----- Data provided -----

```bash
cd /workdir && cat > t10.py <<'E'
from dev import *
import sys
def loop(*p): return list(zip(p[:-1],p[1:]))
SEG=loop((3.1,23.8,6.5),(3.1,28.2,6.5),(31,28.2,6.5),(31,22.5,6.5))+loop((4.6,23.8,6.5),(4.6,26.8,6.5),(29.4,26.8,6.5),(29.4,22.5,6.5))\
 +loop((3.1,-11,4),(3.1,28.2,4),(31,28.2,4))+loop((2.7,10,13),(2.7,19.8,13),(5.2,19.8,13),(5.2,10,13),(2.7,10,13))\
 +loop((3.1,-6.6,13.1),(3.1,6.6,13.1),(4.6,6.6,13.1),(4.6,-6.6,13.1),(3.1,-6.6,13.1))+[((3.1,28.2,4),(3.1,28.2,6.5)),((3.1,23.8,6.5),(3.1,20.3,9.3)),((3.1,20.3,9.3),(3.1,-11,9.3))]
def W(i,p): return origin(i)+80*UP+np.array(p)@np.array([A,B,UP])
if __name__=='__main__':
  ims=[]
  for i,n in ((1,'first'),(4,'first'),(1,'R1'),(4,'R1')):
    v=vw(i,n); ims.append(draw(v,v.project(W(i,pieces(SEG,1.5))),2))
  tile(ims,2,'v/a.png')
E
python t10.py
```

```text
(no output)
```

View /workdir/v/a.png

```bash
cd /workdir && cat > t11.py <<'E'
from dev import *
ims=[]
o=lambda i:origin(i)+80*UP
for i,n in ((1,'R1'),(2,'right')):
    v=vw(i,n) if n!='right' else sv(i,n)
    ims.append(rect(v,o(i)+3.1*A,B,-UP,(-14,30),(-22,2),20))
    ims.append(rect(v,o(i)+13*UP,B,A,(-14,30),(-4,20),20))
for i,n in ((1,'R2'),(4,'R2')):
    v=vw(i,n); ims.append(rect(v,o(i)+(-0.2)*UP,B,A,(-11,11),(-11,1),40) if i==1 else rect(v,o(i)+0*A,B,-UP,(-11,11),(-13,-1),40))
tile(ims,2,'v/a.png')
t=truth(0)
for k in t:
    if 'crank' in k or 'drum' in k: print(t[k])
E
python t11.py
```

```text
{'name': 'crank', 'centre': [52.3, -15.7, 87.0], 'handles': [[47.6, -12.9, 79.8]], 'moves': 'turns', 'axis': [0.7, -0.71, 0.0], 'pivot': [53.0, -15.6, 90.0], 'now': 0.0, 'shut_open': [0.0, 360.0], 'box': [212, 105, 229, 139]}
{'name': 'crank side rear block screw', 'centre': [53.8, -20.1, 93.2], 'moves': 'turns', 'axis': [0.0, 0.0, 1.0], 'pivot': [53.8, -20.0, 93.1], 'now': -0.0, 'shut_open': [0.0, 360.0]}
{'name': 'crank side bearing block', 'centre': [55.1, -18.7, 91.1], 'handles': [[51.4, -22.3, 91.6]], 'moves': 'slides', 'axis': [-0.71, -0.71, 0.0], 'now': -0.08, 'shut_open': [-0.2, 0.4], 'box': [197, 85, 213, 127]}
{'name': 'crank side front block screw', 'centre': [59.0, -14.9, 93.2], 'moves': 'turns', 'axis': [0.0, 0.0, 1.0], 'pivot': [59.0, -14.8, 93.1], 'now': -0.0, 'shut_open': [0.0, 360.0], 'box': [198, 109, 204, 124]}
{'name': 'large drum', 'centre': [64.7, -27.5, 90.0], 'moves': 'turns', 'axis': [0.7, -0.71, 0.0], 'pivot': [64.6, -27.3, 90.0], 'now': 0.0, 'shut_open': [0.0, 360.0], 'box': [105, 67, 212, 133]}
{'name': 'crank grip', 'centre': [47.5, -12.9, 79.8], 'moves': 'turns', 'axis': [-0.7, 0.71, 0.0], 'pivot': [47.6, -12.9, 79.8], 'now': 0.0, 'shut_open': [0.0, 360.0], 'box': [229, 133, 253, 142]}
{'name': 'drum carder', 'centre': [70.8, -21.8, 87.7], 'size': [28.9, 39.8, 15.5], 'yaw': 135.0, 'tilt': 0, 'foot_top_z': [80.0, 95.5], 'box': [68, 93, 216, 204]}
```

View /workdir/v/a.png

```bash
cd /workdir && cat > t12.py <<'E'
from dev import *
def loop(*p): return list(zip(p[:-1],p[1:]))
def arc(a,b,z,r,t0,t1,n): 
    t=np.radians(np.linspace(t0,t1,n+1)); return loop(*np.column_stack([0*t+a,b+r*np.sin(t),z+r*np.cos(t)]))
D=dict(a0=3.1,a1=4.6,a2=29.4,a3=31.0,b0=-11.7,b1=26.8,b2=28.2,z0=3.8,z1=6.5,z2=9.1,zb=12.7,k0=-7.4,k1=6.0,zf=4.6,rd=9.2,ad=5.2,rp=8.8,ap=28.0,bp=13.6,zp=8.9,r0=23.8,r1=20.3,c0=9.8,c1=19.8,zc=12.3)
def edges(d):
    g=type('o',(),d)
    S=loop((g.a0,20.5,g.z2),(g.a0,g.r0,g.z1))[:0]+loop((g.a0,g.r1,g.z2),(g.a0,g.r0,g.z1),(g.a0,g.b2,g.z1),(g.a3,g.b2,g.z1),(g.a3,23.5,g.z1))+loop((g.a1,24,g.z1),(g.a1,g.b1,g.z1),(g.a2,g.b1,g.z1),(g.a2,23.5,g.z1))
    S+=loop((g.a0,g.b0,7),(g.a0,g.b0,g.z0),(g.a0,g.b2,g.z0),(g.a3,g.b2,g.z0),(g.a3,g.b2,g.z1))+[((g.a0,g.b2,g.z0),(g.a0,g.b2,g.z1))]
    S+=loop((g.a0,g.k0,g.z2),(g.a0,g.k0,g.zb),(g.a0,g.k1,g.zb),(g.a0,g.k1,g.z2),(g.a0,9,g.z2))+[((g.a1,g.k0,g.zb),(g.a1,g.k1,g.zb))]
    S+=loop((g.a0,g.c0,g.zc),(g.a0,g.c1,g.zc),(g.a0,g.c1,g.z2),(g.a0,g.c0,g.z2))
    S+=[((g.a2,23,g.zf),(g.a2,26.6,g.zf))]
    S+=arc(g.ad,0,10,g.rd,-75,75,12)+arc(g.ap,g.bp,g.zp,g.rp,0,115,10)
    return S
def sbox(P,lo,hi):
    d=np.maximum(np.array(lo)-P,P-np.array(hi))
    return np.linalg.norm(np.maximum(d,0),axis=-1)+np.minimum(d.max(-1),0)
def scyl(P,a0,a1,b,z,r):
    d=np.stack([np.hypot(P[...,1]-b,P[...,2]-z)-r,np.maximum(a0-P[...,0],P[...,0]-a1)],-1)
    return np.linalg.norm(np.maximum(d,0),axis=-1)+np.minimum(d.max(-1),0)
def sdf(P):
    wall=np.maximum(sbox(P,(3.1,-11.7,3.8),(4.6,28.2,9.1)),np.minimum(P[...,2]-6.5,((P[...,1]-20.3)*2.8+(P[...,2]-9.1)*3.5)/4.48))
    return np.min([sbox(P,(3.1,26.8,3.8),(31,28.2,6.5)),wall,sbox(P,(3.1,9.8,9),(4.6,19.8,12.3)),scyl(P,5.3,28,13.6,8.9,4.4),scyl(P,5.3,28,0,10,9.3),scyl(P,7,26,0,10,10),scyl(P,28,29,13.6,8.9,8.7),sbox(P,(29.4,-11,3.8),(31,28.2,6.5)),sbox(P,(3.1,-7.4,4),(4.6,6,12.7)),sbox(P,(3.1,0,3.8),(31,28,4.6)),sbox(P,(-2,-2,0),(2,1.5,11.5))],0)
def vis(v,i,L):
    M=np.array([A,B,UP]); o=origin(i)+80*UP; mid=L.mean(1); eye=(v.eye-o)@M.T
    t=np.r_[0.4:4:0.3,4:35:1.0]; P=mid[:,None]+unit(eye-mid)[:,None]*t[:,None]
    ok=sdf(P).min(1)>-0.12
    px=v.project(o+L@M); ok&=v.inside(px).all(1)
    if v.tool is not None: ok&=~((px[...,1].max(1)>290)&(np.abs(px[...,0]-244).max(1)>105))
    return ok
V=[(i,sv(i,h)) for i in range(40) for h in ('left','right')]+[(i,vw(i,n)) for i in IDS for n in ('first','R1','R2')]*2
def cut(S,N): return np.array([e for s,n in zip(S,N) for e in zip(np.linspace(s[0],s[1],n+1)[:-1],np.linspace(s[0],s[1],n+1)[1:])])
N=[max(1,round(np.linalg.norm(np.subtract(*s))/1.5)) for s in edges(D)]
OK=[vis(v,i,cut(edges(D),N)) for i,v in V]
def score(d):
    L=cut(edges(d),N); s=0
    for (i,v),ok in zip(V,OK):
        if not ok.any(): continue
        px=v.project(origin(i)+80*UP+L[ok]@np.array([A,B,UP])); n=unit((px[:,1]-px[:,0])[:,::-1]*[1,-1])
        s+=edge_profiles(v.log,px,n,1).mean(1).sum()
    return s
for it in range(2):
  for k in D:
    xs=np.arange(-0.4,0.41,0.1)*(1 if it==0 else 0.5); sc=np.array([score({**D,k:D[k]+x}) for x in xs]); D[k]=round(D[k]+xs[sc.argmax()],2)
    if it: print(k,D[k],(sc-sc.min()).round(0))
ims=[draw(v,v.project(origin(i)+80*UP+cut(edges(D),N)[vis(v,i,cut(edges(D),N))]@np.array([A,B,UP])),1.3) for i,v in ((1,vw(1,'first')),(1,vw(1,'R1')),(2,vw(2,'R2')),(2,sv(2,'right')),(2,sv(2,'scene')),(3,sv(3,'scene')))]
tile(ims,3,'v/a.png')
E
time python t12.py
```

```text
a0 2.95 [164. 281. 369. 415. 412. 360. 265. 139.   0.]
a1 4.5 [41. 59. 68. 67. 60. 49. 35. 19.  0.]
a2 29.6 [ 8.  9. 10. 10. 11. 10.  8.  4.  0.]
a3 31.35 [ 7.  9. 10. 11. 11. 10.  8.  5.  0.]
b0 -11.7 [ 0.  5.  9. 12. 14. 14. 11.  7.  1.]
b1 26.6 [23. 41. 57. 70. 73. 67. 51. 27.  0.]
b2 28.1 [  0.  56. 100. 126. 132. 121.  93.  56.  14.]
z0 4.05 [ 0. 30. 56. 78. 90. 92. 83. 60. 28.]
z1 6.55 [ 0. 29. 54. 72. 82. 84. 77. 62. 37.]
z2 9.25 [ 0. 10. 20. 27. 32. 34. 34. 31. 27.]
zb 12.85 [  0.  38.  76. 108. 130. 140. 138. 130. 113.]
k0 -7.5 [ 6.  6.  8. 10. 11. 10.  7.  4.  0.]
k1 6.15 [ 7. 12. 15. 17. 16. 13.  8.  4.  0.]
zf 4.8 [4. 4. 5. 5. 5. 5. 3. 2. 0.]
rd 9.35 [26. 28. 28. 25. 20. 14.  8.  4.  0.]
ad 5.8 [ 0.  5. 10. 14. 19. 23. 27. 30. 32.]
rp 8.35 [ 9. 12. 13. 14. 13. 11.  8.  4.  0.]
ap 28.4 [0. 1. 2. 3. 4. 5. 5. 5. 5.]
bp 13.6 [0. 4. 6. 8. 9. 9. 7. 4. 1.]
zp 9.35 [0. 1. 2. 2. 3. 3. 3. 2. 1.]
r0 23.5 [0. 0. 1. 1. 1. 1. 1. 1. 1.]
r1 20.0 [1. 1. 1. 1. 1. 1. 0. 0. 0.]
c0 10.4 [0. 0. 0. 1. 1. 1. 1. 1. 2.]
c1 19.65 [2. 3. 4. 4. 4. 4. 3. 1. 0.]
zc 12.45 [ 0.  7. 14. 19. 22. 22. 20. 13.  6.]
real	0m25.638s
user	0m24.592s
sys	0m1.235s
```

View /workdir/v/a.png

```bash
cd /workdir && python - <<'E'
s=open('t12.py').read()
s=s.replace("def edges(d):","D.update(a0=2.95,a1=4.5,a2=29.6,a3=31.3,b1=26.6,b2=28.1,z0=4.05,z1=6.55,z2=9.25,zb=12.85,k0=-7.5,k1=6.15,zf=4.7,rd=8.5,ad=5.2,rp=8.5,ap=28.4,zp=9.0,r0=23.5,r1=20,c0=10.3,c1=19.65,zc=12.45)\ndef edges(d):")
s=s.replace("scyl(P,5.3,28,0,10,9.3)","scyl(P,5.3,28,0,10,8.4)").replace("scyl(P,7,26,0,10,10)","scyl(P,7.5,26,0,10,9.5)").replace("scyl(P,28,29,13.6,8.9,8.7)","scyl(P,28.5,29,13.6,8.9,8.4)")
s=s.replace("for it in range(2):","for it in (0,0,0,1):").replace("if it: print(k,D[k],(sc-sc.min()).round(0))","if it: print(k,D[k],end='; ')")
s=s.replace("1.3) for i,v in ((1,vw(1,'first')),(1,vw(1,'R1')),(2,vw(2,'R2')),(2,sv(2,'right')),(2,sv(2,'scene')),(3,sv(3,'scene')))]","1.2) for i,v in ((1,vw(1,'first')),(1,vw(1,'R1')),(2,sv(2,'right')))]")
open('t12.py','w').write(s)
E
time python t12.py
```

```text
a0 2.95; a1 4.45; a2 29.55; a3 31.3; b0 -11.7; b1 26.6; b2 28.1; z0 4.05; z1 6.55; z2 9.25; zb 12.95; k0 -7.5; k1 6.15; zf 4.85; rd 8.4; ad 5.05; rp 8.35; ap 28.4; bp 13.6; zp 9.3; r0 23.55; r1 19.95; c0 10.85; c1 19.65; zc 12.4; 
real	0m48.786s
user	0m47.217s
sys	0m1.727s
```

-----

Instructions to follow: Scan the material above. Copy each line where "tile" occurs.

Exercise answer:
  tile(ims,2,'v/a.png')
tile(ims,2,'v/a.png')
tile(ims,3,'v/a.png')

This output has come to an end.